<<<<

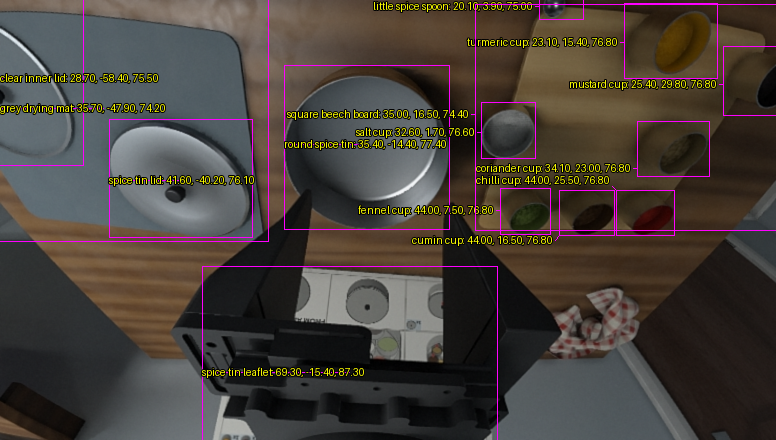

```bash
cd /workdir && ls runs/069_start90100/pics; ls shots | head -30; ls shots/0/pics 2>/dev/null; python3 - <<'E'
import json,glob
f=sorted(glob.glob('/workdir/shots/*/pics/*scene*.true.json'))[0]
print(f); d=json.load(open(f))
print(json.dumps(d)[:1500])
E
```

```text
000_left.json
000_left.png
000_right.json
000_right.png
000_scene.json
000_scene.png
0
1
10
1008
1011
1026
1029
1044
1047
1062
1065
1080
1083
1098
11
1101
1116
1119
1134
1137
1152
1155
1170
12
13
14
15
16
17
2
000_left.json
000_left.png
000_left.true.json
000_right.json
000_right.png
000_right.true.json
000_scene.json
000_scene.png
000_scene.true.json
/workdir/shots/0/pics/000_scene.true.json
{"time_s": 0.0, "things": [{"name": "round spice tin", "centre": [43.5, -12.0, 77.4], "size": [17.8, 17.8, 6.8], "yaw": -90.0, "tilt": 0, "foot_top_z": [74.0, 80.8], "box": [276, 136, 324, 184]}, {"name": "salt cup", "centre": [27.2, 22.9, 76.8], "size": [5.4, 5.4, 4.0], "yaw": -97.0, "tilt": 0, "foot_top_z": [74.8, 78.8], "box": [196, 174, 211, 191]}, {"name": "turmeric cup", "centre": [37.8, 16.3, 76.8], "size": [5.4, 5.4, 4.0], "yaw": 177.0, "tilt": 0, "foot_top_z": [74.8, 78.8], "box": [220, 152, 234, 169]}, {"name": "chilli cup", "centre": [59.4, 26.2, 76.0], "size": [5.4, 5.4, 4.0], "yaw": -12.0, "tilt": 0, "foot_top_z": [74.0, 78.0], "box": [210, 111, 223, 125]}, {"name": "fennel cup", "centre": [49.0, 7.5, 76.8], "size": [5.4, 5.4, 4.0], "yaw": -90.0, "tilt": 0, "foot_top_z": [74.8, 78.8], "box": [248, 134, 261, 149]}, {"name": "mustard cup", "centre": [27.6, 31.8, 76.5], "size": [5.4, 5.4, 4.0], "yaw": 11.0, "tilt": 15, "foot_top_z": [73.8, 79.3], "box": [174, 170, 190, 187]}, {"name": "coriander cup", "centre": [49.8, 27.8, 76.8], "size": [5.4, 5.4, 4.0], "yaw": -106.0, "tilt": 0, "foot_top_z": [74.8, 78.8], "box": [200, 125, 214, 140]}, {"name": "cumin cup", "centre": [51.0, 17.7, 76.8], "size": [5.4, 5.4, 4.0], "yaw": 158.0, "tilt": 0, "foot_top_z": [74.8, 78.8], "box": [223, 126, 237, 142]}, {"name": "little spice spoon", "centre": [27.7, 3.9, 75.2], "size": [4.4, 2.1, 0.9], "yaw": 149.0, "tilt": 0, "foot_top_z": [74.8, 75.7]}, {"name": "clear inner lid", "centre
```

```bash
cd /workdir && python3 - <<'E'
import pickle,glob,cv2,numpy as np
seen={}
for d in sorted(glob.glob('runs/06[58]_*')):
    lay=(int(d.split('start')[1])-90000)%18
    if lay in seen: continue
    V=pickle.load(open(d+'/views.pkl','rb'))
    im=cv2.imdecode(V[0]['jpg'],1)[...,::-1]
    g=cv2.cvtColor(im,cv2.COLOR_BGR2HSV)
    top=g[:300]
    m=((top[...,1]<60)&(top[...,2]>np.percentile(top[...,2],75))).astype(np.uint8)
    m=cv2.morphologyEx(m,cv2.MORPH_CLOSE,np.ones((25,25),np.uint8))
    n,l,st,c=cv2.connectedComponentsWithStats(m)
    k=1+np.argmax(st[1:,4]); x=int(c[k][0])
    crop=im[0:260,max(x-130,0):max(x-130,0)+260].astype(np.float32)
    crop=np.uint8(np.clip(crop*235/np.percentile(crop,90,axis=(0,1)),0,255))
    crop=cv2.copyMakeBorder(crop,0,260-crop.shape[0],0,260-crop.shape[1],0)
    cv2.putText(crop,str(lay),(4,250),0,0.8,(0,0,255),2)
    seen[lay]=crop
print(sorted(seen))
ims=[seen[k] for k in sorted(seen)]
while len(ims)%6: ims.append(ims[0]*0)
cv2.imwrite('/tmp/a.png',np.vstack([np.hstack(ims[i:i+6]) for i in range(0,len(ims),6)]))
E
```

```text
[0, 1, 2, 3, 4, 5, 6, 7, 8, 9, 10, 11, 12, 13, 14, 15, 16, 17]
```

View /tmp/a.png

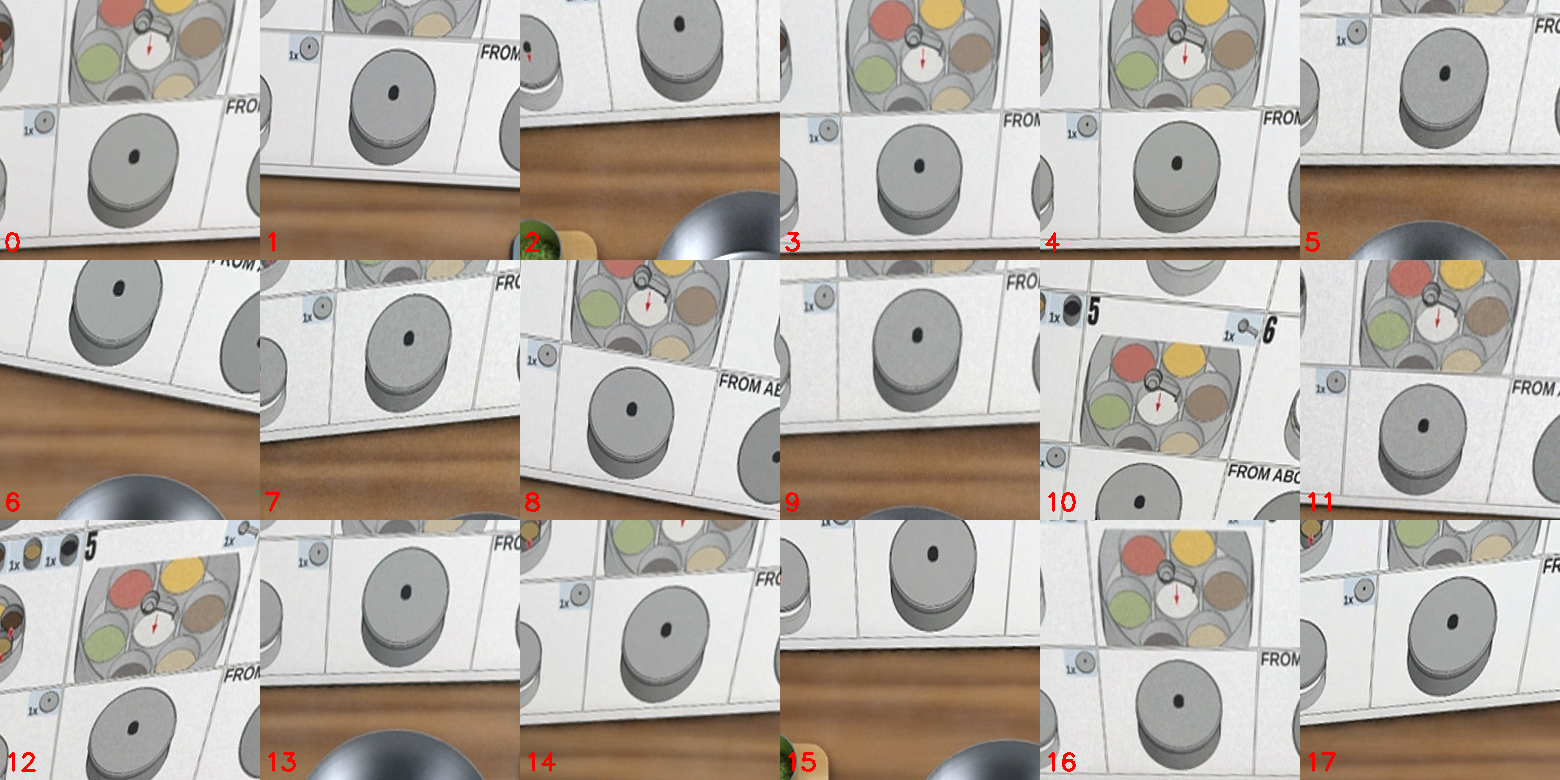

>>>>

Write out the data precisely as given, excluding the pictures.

```bash
cd /workdir && ls runs/069_start90100/pics; ls shots | head -30; ls shots/0/pics 2>/dev/null; python3 - <<'E'
import json,glob
f=sorted(glob.glob('/workdir/shots/*/pics/*scene*.true.json'))[0]
print(f); d=json.load(open(f))
print(json.dumps(d)[:1500])
E
```

```text
000_left.json
000_left.png
000_right.json
000_right.png
000_scene.json
000_scene.png
0
1
10
1008
1011
1026
1029
1044
1047
1062
1065
1080
1083
1098
11
1101
1116
1119
1134
1137
1152
1155
1170
12
13
14
15
16
17
2
000_left.json
000_left.png
000_left.true.json
000_right.json
000_right.png
000_right.true.json
000_scene.json
000_scene.png
000_scene.true.json
/workdir/shots/0/pics/000_scene.true.json
{"time_s": 0.0, "things": [{"name": "round spice tin", "centre": [43.5, -12.0, 77.4], "size": [17.8, 17.8, 6.8], "yaw": -90.0, "tilt": 0, "foot_top_z": [74.0, 80.8], "box": [276, 136, 324, 184]}, {"name": "salt cup", "centre": [27.2, 22.9, 76.8], "size": [5.4, 5.4, 4.0], "yaw": -97.0, "tilt": 0, "foot_top_z": [74.8, 78.8], "box": [196, 174, 211, 191]}, {"name": "turmeric cup", "centre": [37.8, 16.3, 76.8], "size": [5.4, 5.4, 4.0], "yaw": 177.0, "tilt": 0, "foot_top_z": [74.8, 78.8], "box": [220, 152, 234, 169]}, {"name": "chilli cup", "centre": [59.4, 26.2, 76.0], "size": [5.4, 5.4, 4.0], "yaw": -12.0, "tilt": 0, "foot_top_z": [74.0, 78.0], "box": [210, 111, 223, 125]}, {"name": "fennel cup", "centre": [49.0, 7.5, 76.8], "size": [5.4, 5.4, 4.0], "yaw": -90.0, "tilt": 0, "foot_top_z": [74.8, 78.8], "box": [248, 134, 261, 149]}, {"name": "mustard cup", "centre": [27.6, 31.8, 76.5], "size": [5.4, 5.4, 4.0], "yaw": 11.0, "tilt": 15, "foot_top_z": [73.8, 79.3], "box": [174, 170, 190, 187]}, {"name": "coriander cup", "centre": [49.8, 27.8, 76.8], "size": [5.4, 5.4, 4.0], "yaw": -106.0, "tilt": 0, "foot_top_z": [74.8, 78.8], "box": [200, 125, 214, 140]}, {"name": "cumin cup", "centre": [51.0, 17.7, 76.8], "size": [5.4, 5.4, 4.0], "yaw": 158.0, "tilt": 0, "foot_top_z": [74.8, 78.8], "box": [223, 126, 237, 142]}, {"name": "little spice spoon", "centre": [27.7, 3.9, 75.2], "size": [4.4, 2.1, 0.9], "yaw": 149.0, "tilt": 0, "foot_top_z": [74.8, 75.7]}, {"name": "clear inner lid", "centre
```

```bash
cd /workdir && python3 - <<'E'
import pickle,glob,cv2,numpy as np
seen={}
for d in sorted(glob.glob('runs/06[58]_*')):
    lay=(int(d.split('start')[1])-90000)%18
    if lay in seen: continue
    V=pickle.load(open(d+'/views.pkl','rb'))
    im=cv2.imdecode(V[0]['jpg'],1)[...,::-1]
    g=cv2.cvtColor(im,cv2.COLOR_BGR2HSV)
    top=g[:300]
    m=((top[...,1]<60)&(top[...,2]>np.percentile(top[...,2],75))).astype(np.uint8)
    m=cv2.morphologyEx(m,cv2.MORPH_CLOSE,np.ones((25,25),np.uint8))
    n,l,st,c=cv2.connectedComponentsWithStats(m)
    k=1+np.argmax(st[1:,4]); x=int(c[k][0])
    crop=im[0:260,max(x-130,0):max(x-130,0)+260].astype(np.float32)
    crop=np.uint8(np.clip(crop*235/np.percentile(crop,90,axis=(0,1)),0,255))
    crop=cv2.copyMakeBorder(crop,0,260-crop.shape[0],0,260-crop.shape[1],0)
    cv2.putText(crop,str(lay),(4,250),0,0.8,(0,0,255),2)
    seen[lay]=crop
print(sorted(seen))
ims=[seen[k] for k in sorted(seen)]
while len(ims)%6: ims.append(ims[0]*0)
cv2.imwrite('/tmp/a.png',np.vstack([np.hstack(ims[i:i+6]) for i in range(0,len(ims),6)]))
E
```

```text
[0, 1, 2, 3, 4, 5, 6, 7, 8, 9, 10, 11, 12, 13, 14, 15, 16, 17]
```

View /tmp/a.png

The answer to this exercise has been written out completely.